Friday, July 15, 2011

Reader to Reader makes another massive donation of books to Navajo Nation


By Nick Grabbe
Daily Hampshire Gazette

AMHERST - A truck loaded with 15,000 donated books left Amherst Tuesday and is expected to arrive at the Navajo Nation Library in Window Rock, Ariz., this Friday.

The books were collected by Reader to Reader, an Amherst organization that since 2002 has distributed at no cost an estimated 4.5 million volumes in the U.S. and 13 countries.

Speaking by phone from the road in southern Illinois Thursday, Library Director Irving Nelson said he and employee Everett Tsosie flew to Massachusetts on Monday and rented a 26-foot truck. This is the third truckload of 15,000 books that they have driven cross-country after David Mazor, the Reader to Reader executive director, collected them, he said.

"David is a tremendously important person to the Navajo Nation," he said. "We wouldn't be able to get these quality books from any other source."

The library, which is near the New Mexico border, serves a population of 300,000 people spread out over 26,000 square miles in three states, Nelson said. The library's budget goes almost exclusively to staff, and includes just $6,000 a year to buy books, he said.

Each trip to Amherst and back costs about $4,000, but the library is able to acquire high-quality books worth about $100,000 at no charge, Nelson said. The library has replaced its entire fiction collection with books from Reader to Reader, and has donated duplicate copies to boys and girls clubs and adult and youth detention centers in the Navajo Nation, he said.

Mazor made a special effort to find books that library users had requested: children's books, ones about sports, and novels by Stephen King. In addition, author and National Book Award winner Peter Matthiessen, who knows one of Reader to Reader's board members, donated about 1,500 of his own books about Native American history and culture. They were included in this week's shipment.

Reader to Reader operates out of Amherst College's Cadigan Center on Woodside Avenue in Amherst. The organization stores about 10,000 books at a time there, and often gets walk-in donations, Mazor said.

Mazor and his volunteers also acquire books by scanning sales at homes and libraries, and increasingly they are working with major publishers such as Random House to acquire new copies, he said. Reader to Reader also gets donated books from organizations like Mystery Writers of America, he said.

Reader to Reader donated more than a million books to schools and libraries in New Orleans in response to Hurricane Katrina. Last September, it donated $50,000 worth of books to a school library in Shiprock, N.M., that was destroyed in a suspicious fire.

The organization has expanded beyond the U.S. borders and has donated books in Haiti, the Dominican Republic, Costa Rica, India, Kosovo, Kenya, Ghana and other countries, Mazor said. It is interested in locating books in Creole for shipment to Haiti, he said.
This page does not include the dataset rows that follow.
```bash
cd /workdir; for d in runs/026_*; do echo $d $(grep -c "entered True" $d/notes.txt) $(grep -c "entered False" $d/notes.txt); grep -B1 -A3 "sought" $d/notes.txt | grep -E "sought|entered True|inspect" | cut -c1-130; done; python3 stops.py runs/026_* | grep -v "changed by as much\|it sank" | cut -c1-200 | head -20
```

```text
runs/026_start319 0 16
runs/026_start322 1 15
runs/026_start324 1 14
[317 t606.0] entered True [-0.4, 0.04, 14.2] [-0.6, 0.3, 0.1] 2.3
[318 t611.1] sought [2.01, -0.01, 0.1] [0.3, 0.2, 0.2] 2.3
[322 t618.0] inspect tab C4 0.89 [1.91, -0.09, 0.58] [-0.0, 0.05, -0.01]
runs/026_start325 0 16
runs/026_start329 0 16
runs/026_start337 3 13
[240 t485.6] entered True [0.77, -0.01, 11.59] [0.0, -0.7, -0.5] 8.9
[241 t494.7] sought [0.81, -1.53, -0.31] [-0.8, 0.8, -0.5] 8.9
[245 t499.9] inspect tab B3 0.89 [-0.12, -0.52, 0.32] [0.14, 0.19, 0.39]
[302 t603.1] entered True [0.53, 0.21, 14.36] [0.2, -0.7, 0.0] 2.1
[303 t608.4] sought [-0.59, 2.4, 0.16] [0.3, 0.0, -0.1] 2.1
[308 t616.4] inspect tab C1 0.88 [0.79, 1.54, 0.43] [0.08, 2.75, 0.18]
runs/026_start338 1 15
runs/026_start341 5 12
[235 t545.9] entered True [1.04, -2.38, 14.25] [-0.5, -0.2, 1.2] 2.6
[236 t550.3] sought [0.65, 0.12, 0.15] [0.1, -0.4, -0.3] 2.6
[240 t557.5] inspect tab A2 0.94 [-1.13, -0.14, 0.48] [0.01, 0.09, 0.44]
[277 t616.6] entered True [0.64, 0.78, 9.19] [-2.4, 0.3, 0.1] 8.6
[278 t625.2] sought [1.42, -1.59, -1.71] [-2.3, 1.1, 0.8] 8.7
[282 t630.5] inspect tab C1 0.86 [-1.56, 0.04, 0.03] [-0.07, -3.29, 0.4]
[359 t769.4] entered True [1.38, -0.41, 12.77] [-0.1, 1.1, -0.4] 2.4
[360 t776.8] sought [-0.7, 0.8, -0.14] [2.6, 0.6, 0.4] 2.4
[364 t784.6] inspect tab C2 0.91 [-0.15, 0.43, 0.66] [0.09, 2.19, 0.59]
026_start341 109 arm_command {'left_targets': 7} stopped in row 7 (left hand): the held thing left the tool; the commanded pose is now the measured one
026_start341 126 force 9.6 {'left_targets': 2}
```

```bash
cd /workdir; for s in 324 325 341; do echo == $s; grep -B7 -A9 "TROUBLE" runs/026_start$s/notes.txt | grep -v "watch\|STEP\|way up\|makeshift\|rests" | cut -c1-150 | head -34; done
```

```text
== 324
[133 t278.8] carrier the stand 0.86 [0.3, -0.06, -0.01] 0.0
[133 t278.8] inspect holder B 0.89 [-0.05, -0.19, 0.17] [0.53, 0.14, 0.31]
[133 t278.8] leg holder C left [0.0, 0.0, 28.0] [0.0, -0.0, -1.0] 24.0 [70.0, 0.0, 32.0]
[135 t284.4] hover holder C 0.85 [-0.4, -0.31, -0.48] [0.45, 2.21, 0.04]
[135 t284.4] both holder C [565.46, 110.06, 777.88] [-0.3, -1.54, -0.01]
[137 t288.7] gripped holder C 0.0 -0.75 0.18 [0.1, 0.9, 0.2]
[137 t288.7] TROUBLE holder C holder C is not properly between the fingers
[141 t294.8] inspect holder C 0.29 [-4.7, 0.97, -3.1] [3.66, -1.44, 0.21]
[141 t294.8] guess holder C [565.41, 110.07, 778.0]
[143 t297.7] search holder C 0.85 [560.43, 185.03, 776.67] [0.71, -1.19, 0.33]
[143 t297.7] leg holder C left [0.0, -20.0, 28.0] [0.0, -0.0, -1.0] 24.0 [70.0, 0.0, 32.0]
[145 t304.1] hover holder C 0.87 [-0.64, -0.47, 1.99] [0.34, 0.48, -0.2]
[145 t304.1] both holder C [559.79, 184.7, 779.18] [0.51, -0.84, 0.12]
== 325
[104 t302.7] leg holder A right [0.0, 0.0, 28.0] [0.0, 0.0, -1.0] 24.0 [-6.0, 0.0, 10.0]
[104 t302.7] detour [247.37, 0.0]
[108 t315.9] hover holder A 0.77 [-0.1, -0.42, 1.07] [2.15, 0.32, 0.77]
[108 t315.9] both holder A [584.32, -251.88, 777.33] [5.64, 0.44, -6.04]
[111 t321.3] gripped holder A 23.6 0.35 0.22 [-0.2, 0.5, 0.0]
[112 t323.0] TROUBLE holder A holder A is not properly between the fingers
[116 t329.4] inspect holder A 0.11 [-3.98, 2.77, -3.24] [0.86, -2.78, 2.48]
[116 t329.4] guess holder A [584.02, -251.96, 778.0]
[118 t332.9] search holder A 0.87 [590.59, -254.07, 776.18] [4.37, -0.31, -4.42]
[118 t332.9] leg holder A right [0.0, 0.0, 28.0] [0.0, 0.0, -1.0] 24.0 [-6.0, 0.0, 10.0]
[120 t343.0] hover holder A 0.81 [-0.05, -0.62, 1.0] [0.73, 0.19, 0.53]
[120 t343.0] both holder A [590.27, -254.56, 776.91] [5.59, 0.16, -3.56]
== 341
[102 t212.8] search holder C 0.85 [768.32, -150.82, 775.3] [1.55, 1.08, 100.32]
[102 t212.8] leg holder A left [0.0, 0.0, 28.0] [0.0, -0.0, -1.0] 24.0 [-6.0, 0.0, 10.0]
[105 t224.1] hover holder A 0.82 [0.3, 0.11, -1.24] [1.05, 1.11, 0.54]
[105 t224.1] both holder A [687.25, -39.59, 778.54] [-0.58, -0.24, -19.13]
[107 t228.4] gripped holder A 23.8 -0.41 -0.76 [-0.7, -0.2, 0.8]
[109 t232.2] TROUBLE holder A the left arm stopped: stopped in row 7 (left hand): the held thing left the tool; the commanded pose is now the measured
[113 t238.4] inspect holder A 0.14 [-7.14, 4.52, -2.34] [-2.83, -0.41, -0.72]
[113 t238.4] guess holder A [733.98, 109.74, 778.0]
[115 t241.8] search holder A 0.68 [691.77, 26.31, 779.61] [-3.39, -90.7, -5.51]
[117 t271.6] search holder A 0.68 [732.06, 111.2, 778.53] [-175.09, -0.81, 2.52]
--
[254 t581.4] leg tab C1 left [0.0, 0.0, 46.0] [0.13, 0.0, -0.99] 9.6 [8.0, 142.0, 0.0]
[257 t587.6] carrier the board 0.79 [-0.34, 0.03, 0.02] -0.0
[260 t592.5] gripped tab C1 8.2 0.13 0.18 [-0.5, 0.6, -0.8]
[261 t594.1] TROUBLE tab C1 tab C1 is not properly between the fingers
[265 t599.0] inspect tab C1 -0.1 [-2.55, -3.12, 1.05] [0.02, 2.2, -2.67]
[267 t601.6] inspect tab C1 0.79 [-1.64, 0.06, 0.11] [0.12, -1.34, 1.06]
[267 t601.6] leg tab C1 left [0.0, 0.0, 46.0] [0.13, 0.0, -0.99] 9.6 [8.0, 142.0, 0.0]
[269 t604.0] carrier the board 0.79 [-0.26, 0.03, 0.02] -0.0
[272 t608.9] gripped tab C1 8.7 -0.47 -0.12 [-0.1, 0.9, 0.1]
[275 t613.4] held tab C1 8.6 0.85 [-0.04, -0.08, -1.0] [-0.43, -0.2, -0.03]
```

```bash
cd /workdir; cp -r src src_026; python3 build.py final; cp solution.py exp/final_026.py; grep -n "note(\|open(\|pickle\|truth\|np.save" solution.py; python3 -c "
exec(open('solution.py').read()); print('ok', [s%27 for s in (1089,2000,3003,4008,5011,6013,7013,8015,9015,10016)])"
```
He's also looking for history books, children's books, and volumes on health that are less than five years old, he said. He's a stickler for books in excellent condition.

For the shipment to the Navajo Nation, Reader to Reader went through 200,000 donated books before deciding on 15,000. It hopes to make another donation of 15,000 books in October and has pledged to donate a total of 100,000, Mazor said,

"David goes through every book to select books for this library," said Nelson. "And he's been to Window Rock several times, and recognizes the books in the library when he comes."